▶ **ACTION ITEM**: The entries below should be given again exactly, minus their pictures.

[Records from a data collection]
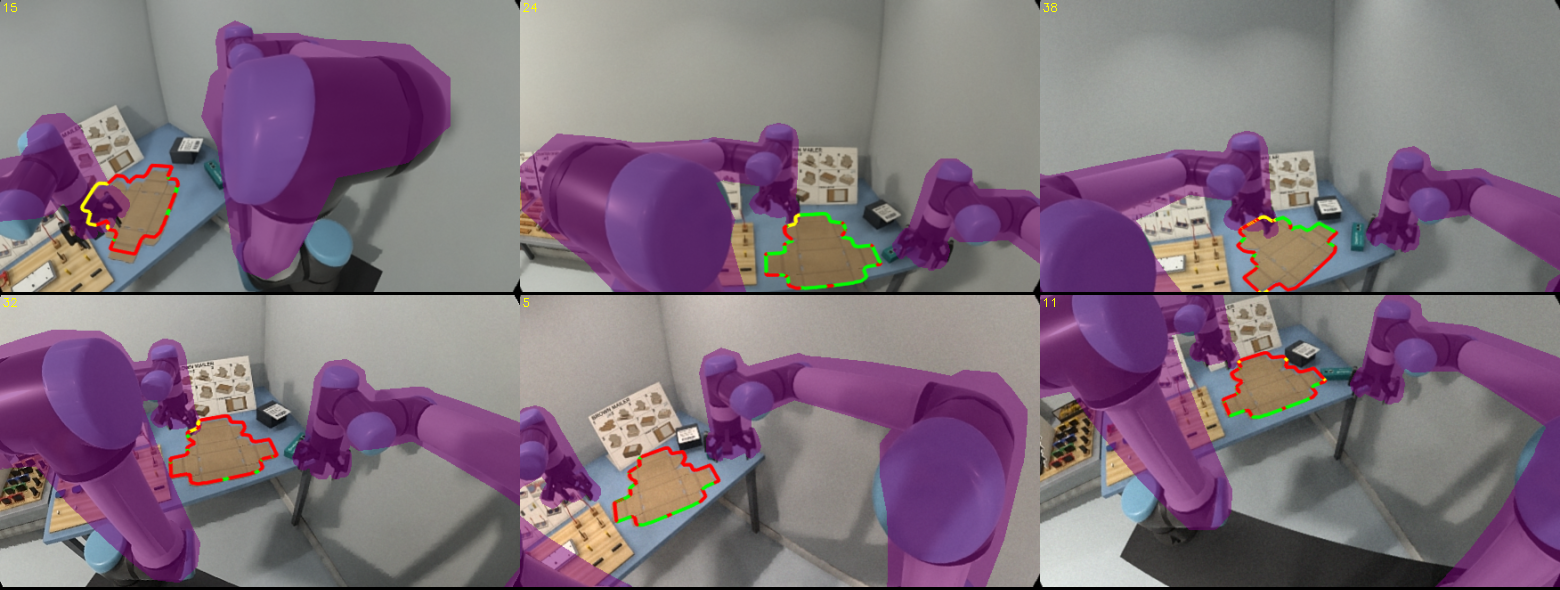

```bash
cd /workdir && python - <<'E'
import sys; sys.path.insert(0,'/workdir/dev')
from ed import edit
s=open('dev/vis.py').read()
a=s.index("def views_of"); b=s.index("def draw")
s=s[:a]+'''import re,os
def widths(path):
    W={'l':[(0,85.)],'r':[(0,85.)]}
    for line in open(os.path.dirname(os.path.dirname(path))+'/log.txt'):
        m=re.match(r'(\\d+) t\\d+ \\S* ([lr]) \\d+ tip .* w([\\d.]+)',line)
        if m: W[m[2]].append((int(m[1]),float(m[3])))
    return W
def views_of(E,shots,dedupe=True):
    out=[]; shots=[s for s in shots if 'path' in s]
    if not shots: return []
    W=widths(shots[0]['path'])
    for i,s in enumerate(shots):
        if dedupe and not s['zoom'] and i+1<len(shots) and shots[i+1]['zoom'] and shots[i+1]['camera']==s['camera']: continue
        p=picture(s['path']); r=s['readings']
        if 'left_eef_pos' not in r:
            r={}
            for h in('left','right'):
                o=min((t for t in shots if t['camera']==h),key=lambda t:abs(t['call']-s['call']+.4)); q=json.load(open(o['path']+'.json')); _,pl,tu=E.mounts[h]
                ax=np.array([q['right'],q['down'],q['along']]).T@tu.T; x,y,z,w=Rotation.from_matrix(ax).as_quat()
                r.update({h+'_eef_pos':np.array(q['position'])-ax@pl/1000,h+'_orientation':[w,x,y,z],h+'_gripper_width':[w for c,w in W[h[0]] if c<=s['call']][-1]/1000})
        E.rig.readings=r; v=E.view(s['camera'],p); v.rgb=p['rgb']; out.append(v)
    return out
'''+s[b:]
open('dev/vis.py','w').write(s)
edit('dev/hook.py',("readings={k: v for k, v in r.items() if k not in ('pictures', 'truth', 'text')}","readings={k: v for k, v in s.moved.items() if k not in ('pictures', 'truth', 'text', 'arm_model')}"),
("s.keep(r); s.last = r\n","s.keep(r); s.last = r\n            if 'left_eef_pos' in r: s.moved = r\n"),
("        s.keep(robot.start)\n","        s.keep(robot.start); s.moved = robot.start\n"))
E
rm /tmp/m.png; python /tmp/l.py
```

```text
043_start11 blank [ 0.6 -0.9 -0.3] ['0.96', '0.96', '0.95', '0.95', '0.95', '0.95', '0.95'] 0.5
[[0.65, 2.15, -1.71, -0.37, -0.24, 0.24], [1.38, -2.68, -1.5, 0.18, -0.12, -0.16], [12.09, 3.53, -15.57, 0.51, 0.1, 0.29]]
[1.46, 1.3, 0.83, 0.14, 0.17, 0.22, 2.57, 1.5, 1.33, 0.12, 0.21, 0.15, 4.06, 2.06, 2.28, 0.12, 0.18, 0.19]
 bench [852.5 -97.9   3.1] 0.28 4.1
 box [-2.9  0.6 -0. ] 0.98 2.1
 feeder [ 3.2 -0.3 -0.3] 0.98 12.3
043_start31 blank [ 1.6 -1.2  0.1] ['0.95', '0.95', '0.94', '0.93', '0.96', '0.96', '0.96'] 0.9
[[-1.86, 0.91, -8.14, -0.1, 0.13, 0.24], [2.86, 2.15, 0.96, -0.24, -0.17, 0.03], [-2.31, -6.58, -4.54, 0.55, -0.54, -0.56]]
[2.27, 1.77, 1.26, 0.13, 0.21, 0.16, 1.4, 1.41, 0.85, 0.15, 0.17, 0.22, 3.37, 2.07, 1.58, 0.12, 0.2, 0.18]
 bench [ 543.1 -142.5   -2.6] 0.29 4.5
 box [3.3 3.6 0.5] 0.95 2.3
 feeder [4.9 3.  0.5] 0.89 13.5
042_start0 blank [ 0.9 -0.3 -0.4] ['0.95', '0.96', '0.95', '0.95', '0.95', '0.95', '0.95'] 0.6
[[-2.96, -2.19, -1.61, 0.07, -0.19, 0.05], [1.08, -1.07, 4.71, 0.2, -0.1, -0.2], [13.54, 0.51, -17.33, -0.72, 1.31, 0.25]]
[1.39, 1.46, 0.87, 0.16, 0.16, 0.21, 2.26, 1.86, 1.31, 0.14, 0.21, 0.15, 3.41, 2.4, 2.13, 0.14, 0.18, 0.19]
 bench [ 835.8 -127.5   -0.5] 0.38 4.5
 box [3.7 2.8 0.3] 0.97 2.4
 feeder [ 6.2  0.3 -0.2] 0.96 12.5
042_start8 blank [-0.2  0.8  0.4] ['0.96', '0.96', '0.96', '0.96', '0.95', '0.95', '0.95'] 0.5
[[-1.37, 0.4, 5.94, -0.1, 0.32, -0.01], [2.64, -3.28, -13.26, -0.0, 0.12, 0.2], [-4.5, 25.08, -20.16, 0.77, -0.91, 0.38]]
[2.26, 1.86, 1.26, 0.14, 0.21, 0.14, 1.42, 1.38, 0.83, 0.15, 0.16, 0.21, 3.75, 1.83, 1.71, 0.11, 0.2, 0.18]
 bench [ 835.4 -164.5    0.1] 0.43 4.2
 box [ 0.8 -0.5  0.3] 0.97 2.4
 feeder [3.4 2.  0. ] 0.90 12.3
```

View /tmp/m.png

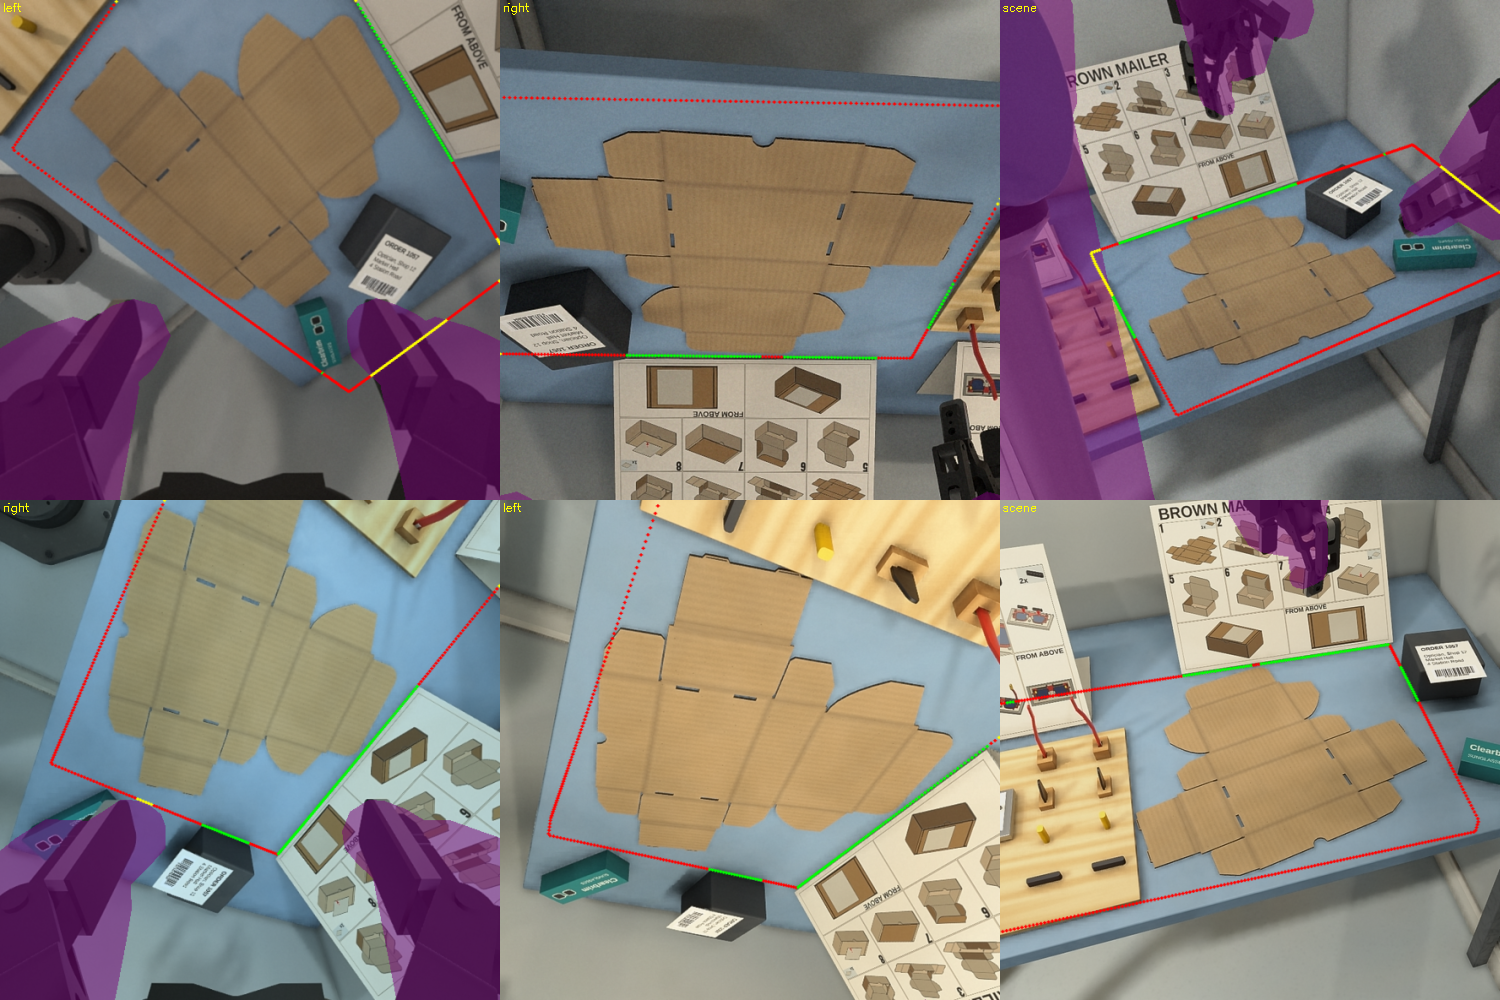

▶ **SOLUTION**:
```bash
cd /workdir && python - <<'E'
import sys; sys.path.insert(0,'/workdir/dev')
from ed import edit
s=open('dev/vis.py').read()
a=s.index("def views_of"); b=s.index("def draw")
s=s[:a]+'''import re,os
def widths(path):
    W={'l':[(0,85.)],'r':[(0,85.)]}
    for line in open(os.path.dirname(os.path.dirname(path))+'/log.txt'):
        m=re.match(r'(\\d+) t\\d+ \\S* ([lr]) \\d+ tip .* w([\\d.]+)',line)
        if m: W[m[2]].append((int(m[1]),float(m[3])))
    return W
def views_of(E,shots,dedupe=True):
    out=[]; shots=[s for s in shots if 'path' in s]
    if not shots: return []
    W=widths(shots[0]['path'])
    for i,s in enumerate(shots):
        if dedupe and not s['zoom'] and i+1<len(shots) and shots[i+1]['zoom'] and shots[i+1]['camera']==s['camera']: continue
        p=picture(s['path']); r=s['readings']
        if 'left_eef_pos' not in r:
            r={}
            for h in('left','right'):
                o=min((t for t in shots if t['camera']==h),key=lambda t:abs(t['call']-s['call']+.4)); q=json.load(open(o['path']+'.json')); _,pl,tu=E.mounts[h]
                ax=np.array([q['right'],q['down'],q['along']]).T@tu.T; x,y,z,w=Rotation.from_matrix(ax).as_quat()
                r.update({h+'_eef_pos':np.array(q['position'])-ax@pl/1000,h+'_orientation':[w,x,y,z],h+'_gripper_width':[w for c,w in W[h[0]] if c<=s['call']][-1]/1000})
        E.rig.readings=r; v=E.view(s['camera'],p); v.rgb=p['rgb']; out.append(v)
    return out
'''+s[b:]
open('dev/vis.py','w').write(s)
edit('dev/hook.py',("readings={k: v for k, v in r.items() if k not in ('pictures', 'truth', 'text')}","readings={k: v for k, v in s.moved.items() if k not in ('pictures', 'truth', 'text', 'arm_model')}"),
("s.keep(r); s.last = r\n","s.keep(r); s.last = r\n            if 'left_eef_pos' in r: s.moved = r\n"),
("        s.keep(robot.start)\n","        s.keep(robot.start); s.moved = robot.start\n"))
E
rm /tmp/m.png; python /tmp/l.py
```

```text
043_start11 blank [ 0.6 -0.9 -0.3] ['0.96', '0.96', '0.95', '0.95', '0.95', '0.95', '0.95'] 0.5
[[0.65, 2.15, -1.71, -0.37, -0.24, 0.24], [1.38, -2.68, -1.5, 0.18, -0.12, -0.16], [12.09, 3.53, -15.57, 0.51, 0.1, 0.29]]
[1.46, 1.3, 0.83, 0.14, 0.17, 0.22, 2.57, 1.5, 1.33, 0.12, 0.21, 0.15, 4.06, 2.06, 2.28, 0.12, 0.18, 0.19]
 bench [852.5 -97.9   3.1] 0.28 4.1
 box [-2.9  0.6 -0. ] 0.98 2.1
 feeder [ 3.2 -0.3 -0.3] 0.98 12.3
043_start31 blank [ 1.6 -1.2  0.1] ['0.95', '0.95', '0.94', '0.93', '0.96', '0.96', '0.96'] 0.9
[[-1.86, 0.91, -8.14, -0.1, 0.13, 0.24], [2.86, 2.15, 0.96, -0.24, -0.17, 0.03], [-2.31, -6.58, -4.54, 0.55, -0.54, -0.56]]
[2.27, 1.77, 1.26, 0.13, 0.21, 0.16, 1.4, 1.41, 0.85, 0.15, 0.17, 0.22, 3.37, 2.07, 1.58, 0.12, 0.2, 0.18]
 bench [ 543.1 -142.5   -2.6] 0.29 4.5
 box [3.3 3.6 0.5] 0.95 2.3
 feeder [4.9 3.  0.5] 0.89 13.5
042_start0 blank [ 0.9 -0.3 -0.4] ['0.95', '0.96', '0.95', '0.95', '0.95', '0.95', '0.95'] 0.6
[[-2.96, -2.19, -1.61, 0.07, -0.19, 0.05], [1.08, -1.07, 4.71, 0.2, -0.1, -0.2], [13.54, 0.51, -17.33, -0.72, 1.31, 0.25]]
[1.39, 1.46, 0.87, 0.16, 0.16, 0.21, 2.26, 1.86, 1.31, 0.14, 0.21, 0.15, 3.41, 2.4, 2.13, 0.14, 0.18, 0.19]
 bench [ 835.8 -127.5   -0.5] 0.38 4.5
 box [3.7 2.8 0.3] 0.97 2.4
 feeder [ 6.2  0.3 -0.2] 0.96 12.5
042_start8 blank [-0.2  0.8  0.4] ['0.96', '0.96', '0.96', '0.96', '0.95', '0.95', '0.95'] 0.5
[[-1.37, 0.4, 5.94, -0.1, 0.32, -0.01], [2.64, -3.28, -13.26, -0.0, 0.12, 0.2], [-4.5, 25.08, -20.16, 0.77, -0.91, 0.38]]
[2.26, 1.86, 1.26, 0.14, 0.21, 0.14, 1.42, 1.38, 0.83, 0.15, 0.16, 0.21, 3.75, 1.83, 1.71, 0.11, 0.2, 0.18]
 bench [ 835.4 -164.5    0.1] 0.43 4.2
 box [ 0.8 -0.5  0.3] 0.97 2.4
 feeder [3.4 2.  0. ] 0.90 12.3
```

View /tmp/m.png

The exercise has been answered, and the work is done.